Wednesday 30 July 2008

Befriended Strangers

I stumbled into the infamous Christiana district of Copenhagen, just as the sun was setting. The first thing I noticed was the complete absence of cars. Wherever you go in a city, at any time of day or night, one can always hear these damn things chugging along some highway for probably the least necessary of reasons. In Christiana, not silence, but machine silence...bliss!

Broken walkways, but still neat. Kept and unkempt communal gardens. The spirit of idleness runs deep there. I was slightly wary as I walked through crowds of weathered looking types, but I guess that's natural when on foreign soil. Of course the first thing to do was to get hold of a beer. A bar with a free table in the sun, perfect. Quietly supping away on that, watching everyone else, contemplating getting my book out to look busy, and then resolving not to. If there's anywhere in the world where people don't expect you to be doing something, it's Christiana.

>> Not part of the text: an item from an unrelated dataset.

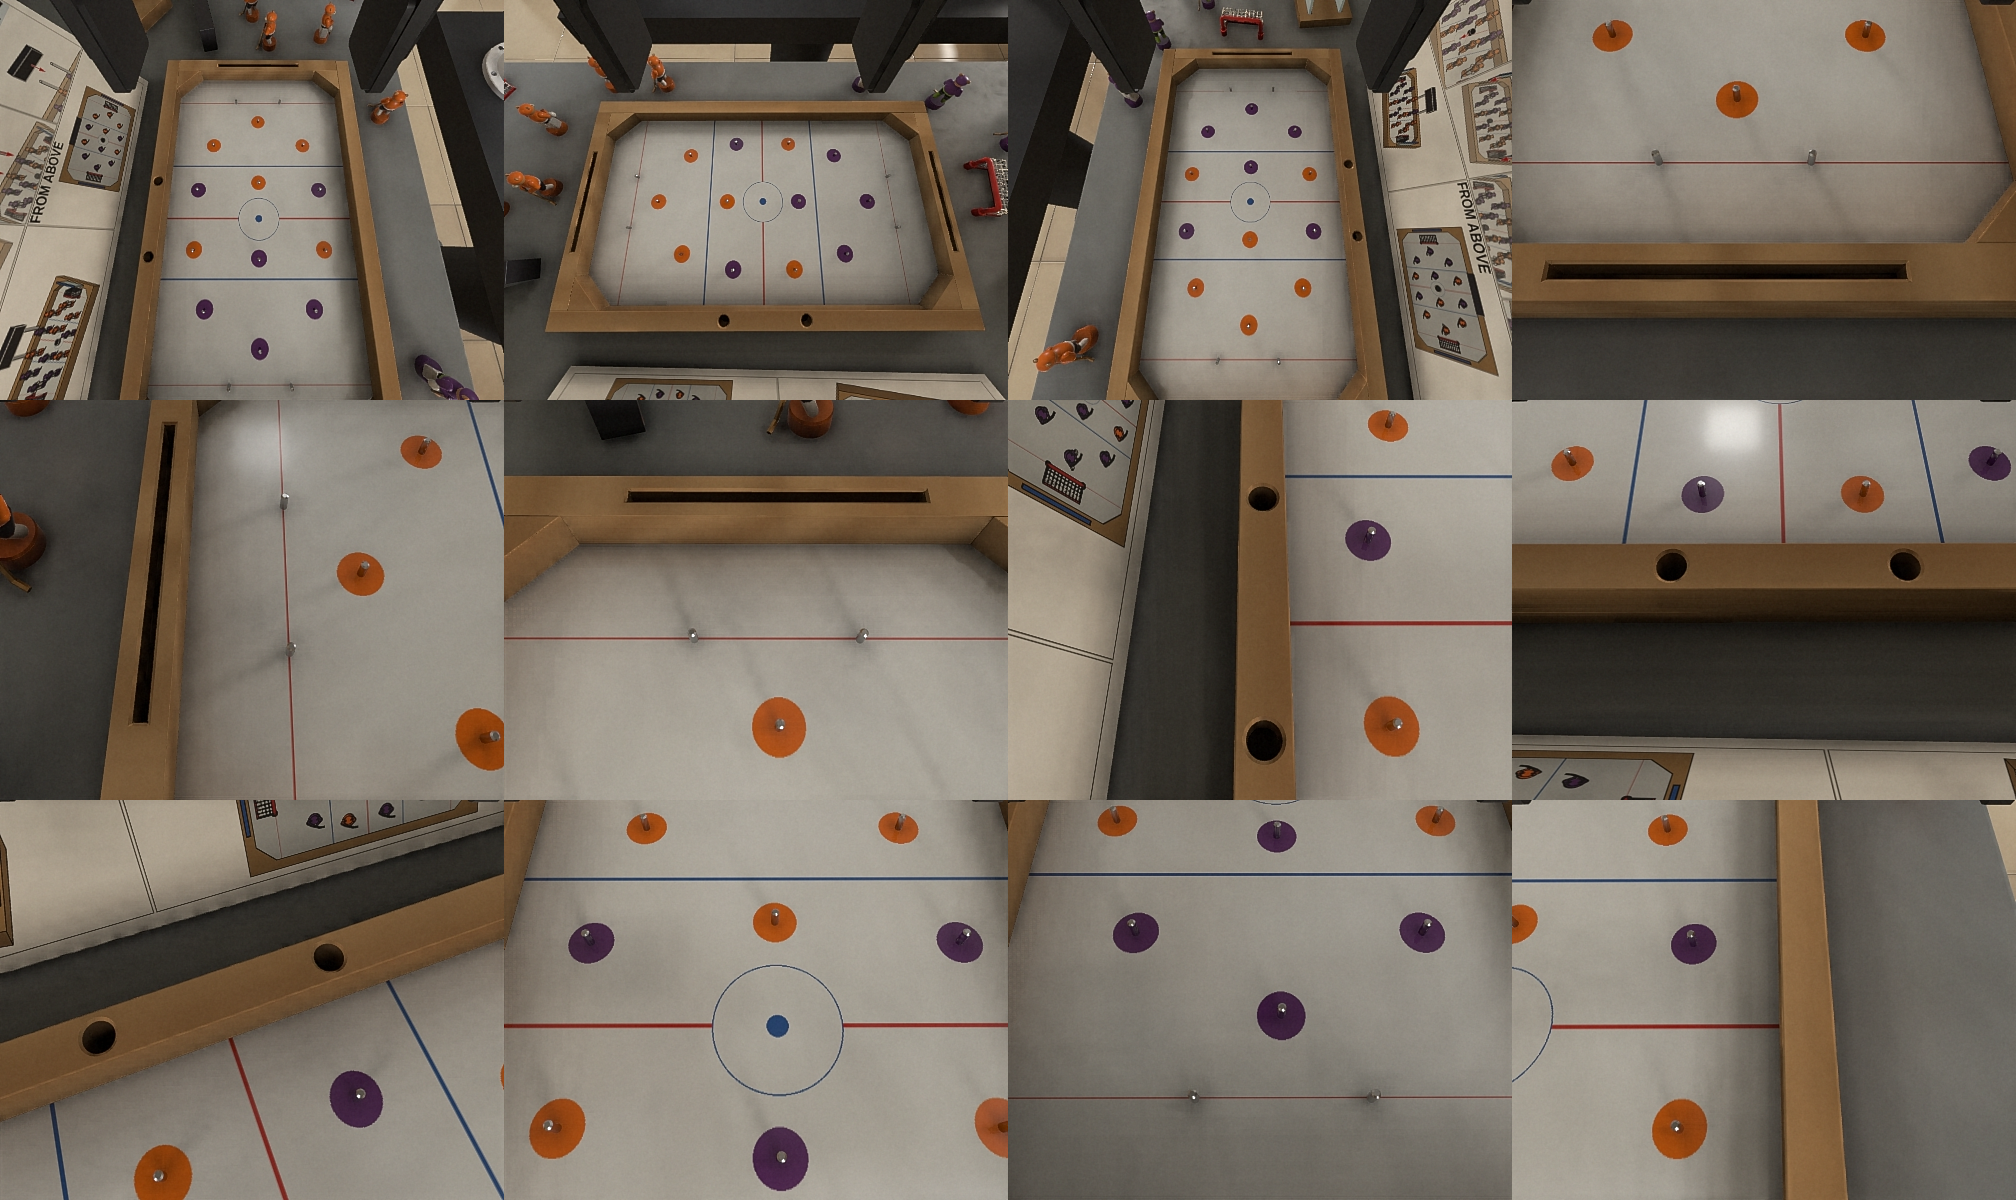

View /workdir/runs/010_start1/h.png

Within 10 minutes a shifty young fellow sits opposite me on the bench. I greet him politely. I was in the mood for some kif, but only a tiny bit for the evening, and I didn't want to be hassled by explaining this, then being forced into buying more than I actually needed. Should we, shouldn't we? Well, why not?! Conversation ignited, like the universe.

He was from Mexico, in America, and been over in Christiana for 3 years, though he couldn't remember clearly. His sister lived in Copenhagen, has 2 flats, 1 she rents out to tourists, is doing "well" for herself. Is frustrated by her brother's lifestyle: There she is getting up at 7am working 12 hour days, making money, and he drinks and smokes when he wakes at 3pm, every day until sunrise. I see his point. A balance between the two I think is where I should be headed, though leaning more towards his style.

His mother is mexican, and his father was american. They met in Morocco in the 70s. She was travelling and bumped into him in a hotel. He was there setting up hash trade agreements and planning to ship it to Copenhagen. Like father like son. That's a rather impressive heritage for any dealer. To be able to say one's father set up the original hash trade between Morocco and Christiana!

I bought him a couple of beers, he rolled a joint with a huge roach. Must be a Danish thing? I never understood why in England we make tiny roaches and then struggle with the dregs. A lady sat next to us, late 40s, Danish, "respectably" dressed, not an inhabitant of Christiana. She'd just come after work to soak up some atmosphere. She liked Christiana, and thinks the spirit here is so important to Denmark. I have to agree. All movements that ignore governments are important. I bought her a beer too, £1.50 a bottle of Danish lager...I was most impressed!

We all shared the joint. I felt ecstatic and shameless. There was a black girl, beautiful child, playing with a ball amongst all these care free adults. Two old Chinese ladies walked by with cans of beer in their hands, a dog sat mournfully in a bike trailer waiting for his master. It must have been the hash because no-one else found the dog in the trailer the least bit amusing.

I left my befriended strangers and tried to make my way back to "civilisation", with great difficulty. My orientation had quite up and left me, but also, thanks to the spliff, I wasn't bothered.

Out of all the lonesome travelling I've done over the last 6 years, this trip I have been most comfortable and confident with. I no longer canvas restaurants for eternity wondering whether the conditions are right, or fret about in train stations under departure boards wondering if my train really does exist. If I need to know something, I simply ask the nearest suitable looking citizen. Oh the anxiety I used to suffer was overwhelming at times. Now I have my reasoning down to a fine art.

1 comment:

mijori23 said...

My friend, you have an excellent ability to recount interesting moments with thoughtfulness and intelligence.

I think back to my travels as a young man in the early 1980s. I kept a journal then, but it wasn't near as well written as your blog is. I guess it is a relief I wasn't blogging my travels back then.

In my case, the maxim "youth is wasted on the young" is a truism.